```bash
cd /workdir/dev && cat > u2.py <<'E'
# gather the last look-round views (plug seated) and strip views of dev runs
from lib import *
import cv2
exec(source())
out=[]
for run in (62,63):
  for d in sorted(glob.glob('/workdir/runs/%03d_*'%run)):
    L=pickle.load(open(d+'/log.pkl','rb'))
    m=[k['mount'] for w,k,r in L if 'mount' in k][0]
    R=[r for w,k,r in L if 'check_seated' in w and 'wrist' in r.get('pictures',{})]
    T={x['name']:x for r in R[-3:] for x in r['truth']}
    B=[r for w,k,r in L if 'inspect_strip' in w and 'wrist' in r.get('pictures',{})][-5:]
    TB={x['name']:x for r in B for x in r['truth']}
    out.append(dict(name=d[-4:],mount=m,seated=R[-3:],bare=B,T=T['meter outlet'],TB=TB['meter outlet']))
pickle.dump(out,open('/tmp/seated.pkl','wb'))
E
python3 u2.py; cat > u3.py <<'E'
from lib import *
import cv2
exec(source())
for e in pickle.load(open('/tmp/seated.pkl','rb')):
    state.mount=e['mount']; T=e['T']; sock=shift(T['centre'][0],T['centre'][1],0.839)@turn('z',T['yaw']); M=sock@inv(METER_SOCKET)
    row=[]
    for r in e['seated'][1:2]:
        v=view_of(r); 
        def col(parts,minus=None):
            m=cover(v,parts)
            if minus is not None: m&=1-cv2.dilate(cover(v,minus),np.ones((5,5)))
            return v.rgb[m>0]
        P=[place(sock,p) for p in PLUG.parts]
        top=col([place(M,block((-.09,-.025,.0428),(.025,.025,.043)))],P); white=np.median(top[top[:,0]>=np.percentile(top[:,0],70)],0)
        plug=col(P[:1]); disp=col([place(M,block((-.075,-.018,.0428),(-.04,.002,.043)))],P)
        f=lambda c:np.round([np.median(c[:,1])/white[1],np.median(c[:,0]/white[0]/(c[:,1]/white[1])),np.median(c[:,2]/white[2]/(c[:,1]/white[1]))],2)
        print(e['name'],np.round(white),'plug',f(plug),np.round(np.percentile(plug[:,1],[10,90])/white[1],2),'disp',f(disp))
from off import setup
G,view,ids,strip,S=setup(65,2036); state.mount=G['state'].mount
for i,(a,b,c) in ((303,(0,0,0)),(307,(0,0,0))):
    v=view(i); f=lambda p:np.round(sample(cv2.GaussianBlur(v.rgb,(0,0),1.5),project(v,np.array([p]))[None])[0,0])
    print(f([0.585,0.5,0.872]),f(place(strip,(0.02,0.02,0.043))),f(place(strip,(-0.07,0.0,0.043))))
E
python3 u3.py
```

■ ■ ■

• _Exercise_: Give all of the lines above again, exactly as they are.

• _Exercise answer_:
```bash
cd /workdir/dev && cat > u2.py <<'E'
# gather the last look-round views (plug seated) and strip views of dev runs
from lib import *
import cv2
exec(source())
out=[]
for run in (62,63):
  for d in sorted(glob.glob('/workdir/runs/%03d_*'%run)):
    L=pickle.load(open(d+'/log.pkl','rb'))
    m=[k['mount'] for w,k,r in L if 'mount' in k][0]
    R=[r for w,k,r in L if 'check_seated' in w and 'wrist' in r.get('pictures',{})]
    T={x['name']:x for r in R[-3:] for x in r['truth']}
    B=[r for w,k,r in L if 'inspect_strip' in w and 'wrist' in r.get('pictures',{})][-5:]
    TB={x['name']:x for r in B for x in r['truth']}
    out.append(dict(name=d[-4:],mount=m,seated=R[-3:],bare=B,T=T['meter outlet'],TB=TB['meter outlet']))
pickle.dump(out,open('/tmp/seated.pkl','wb'))
E
python3 u2.py; cat > u3.py <<'E'
from lib import *
import cv2
exec(source())
for e in pickle.load(open('/tmp/seated.pkl','rb')):
    state.mount=e['mount']; T=e['T']; sock=shift(T['centre'][0],T['centre'][1],0.839)@turn('z',T['yaw']); M=sock@inv(METER_SOCKET)
    row=[]
    for r in e['seated'][1:2]:
        v=view_of(r); 
        def col(parts,minus=None):
            m=cover(v,parts)
            if minus is not None: m&=1-cv2.dilate(cover(v,minus),np.ones((5,5)))
            return v.rgb[m>0]
        P=[place(sock,p) for p in PLUG.parts]
        top=col([place(M,block((-.09,-.025,.0428),(.025,.025,.043)))],P); white=np.median(top[top[:,0]>=np.percentile(top[:,0],70)],0)
        plug=col(P[:1]); disp=col([place(M,block((-.075,-.018,.0428),(-.04,.002,.043)))],P)
        f=lambda c:np.round([np.median(c[:,1])/white[1],np.median(c[:,0]/white[0]/(c[:,1]/white[1])),np.median(c[:,2]/white[2]/(c[:,1]/white[1]))],2)
        print(e['name'],np.round(white),'plug',f(plug),np.round(np.percentile(plug[:,1],[10,90])/white[1],2),'disp',f(disp))
from off import setup
G,view,ids,strip,S=setup(65,2036); state.mount=G['state'].mount
for i,(a,b,c) in ((303,(0,0,0)),(307,(0,0,0))):
    v=view(i); f=lambda p:np.round(sample(cv2.GaussianBlur(v.rgb,(0,0),1.5),project(v,np.array([p]))[None])[0,0])
    print(f([0.585,0.5,0.872]),f(place(strip,(0.02,0.02,0.043))),f(place(strip,(-0.07,0.0,0.043))))
E
python3 u3.py
```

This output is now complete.